Perhaps some of you don’t follow the goings on of the American alt right as closely as I do, so allow me to explain the initial premise of this article: Milo Yiannopoulos, the (former?) darling of the movement known as the alt right, has got himself into a fair amount of hot water over comments he uttered in an interview regarding sex with minors. Basically, he talked about how relationships between older and younger men could be beneficial to the younger partner, how paedophilia only applies to pre-pubescents (so something in there about 13-year olds)….look up the story if you want to know every detail.
It is the straw that seems to have broken the GOP’s back: Milo’s prized speaking slot at the CPAC (Conservative Political Action Conference, a really big deal amongst the American Right) has been axed, and Simon and Schuster have decided to cancel his upcoming book. Given Milo’s propensity for trying to say things that will net him the maximum possible publicity, it isn’t surprising that he has fallen off the tightrope he was walking. What is more interesting is how Milo Yiannopolous could become the darling of the American conservative movement in the first place, and what that says about the state of conservatism in the age of the Tea Party and Trump.
Many people have pointed out that Milo has been saying offensive things for ages now, so why this latest comment has become the line in the sand confuses many. It would be like if Trump said something horrible and suddenly all of his supporters turned on him; you’d think, “Haven’t you been listening the whole time?”. Meanwhile, the whole alt right phenomenon points to how meaningless the term “conservative” has become. What exactly is faith, family, flag about a British homosexual attention seeker ranting about how sex with minors is kosher? I mean, given how homophobic the hard right in America is, don’t you find it odd that an openly gay man could have become their icon? Somehow, I doubt an enlightened attitude to alternative lifestyles is the answer.
Milo is a big Trump supporter and it’s easy to understand why: they both speak in a way designed to outrage and neither of them are traditionally conservative. Trump isn’t religious (although he now makes reference to it every once in a while in an obviously half-assed fashion); he doesn’t seem to care about bringing the deficit down and in fact, seeks to inflate it on white elephant projects; he doesn’t believe in traditional conservative foreign policy and in fact, seeks to reverse a lot of it.
I’m the furthest thing from a conservative myself, but I can appreciate a genuinely conservative position; with a real conservative who is intelligent, one can have a meaningful conversation about issues. But with the progenitors of the alt right, such a discussion would be meaningless as their whole “ideology” seems to be based on nothing other than stirring up shit for the sake of it. So the real question is: why are American conservatives so enthralled by this new direction? And why have Republican grandees been so blind to the existential danger the whole movement is to their belief system, allowing it to now completely take over right-wing politics?
Truth is, the writing was on the wall when the Tea Party exploded into view. That would have been a reasonable time for Republican politicians to try and keep a lid on what was obviously dangerous; instead, they wanted to ride what looked like a temporary, popular wave. Now they are stuck with something that appears to have as a design flaw an inevitability of one day eating its own tail.

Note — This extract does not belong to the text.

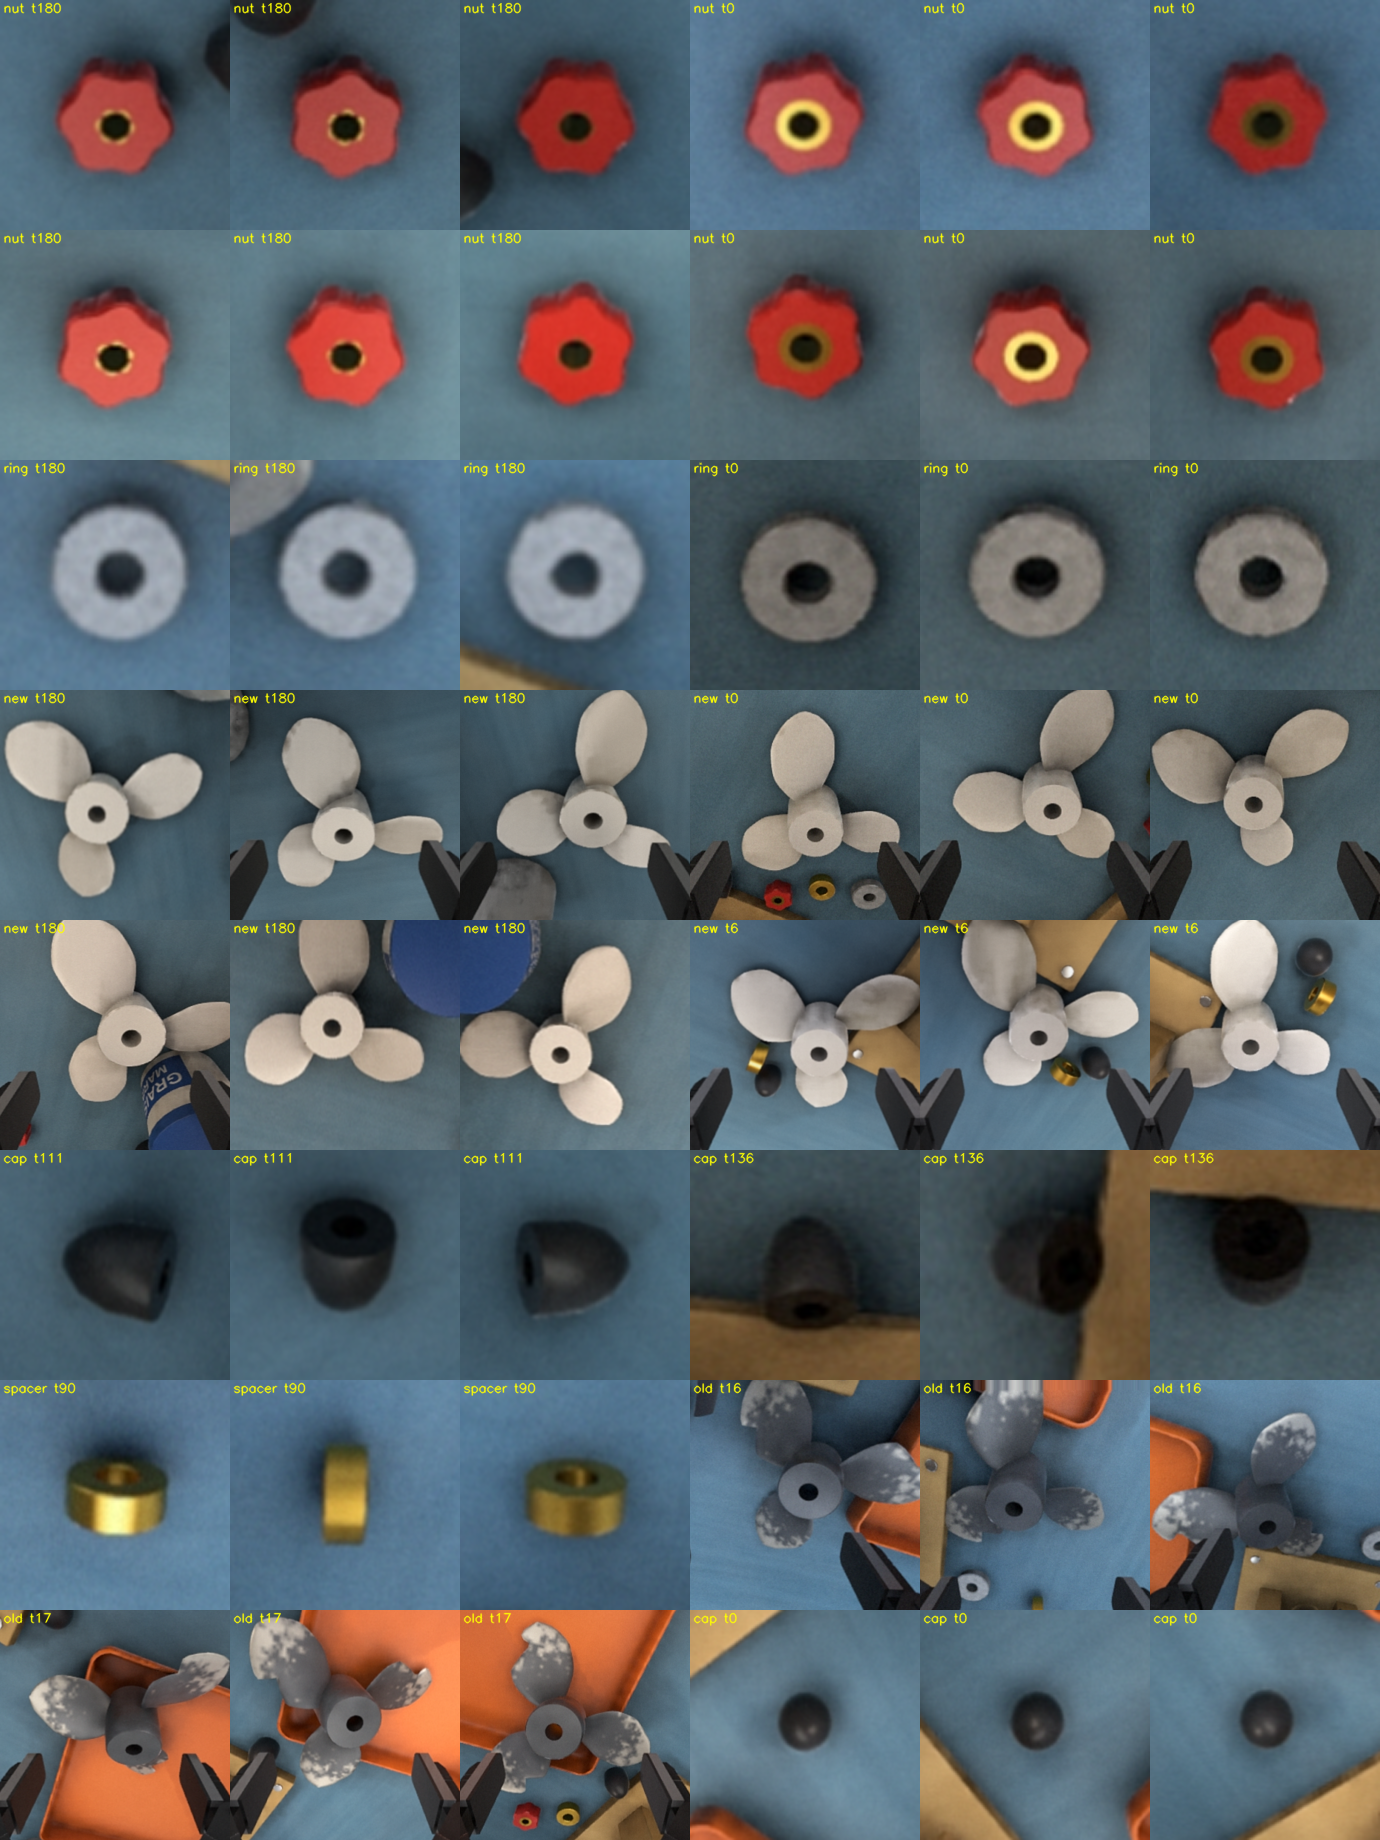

As much as American conservatives want to make Milo’s comments on underage sex seem like an aberration from the blue, the truth is it isn’t that much of a departure from anything Yiannopolous has talked about previously, really. What does this mean for Trump? Not much in the short term. But long term, one has to wonder where all of this alt right stuff – I call it the “New Right” to encompass all forms of “conservatism” that seems to be smothering the Right across the West currently – will lead to, not just for society but for conservativism itself.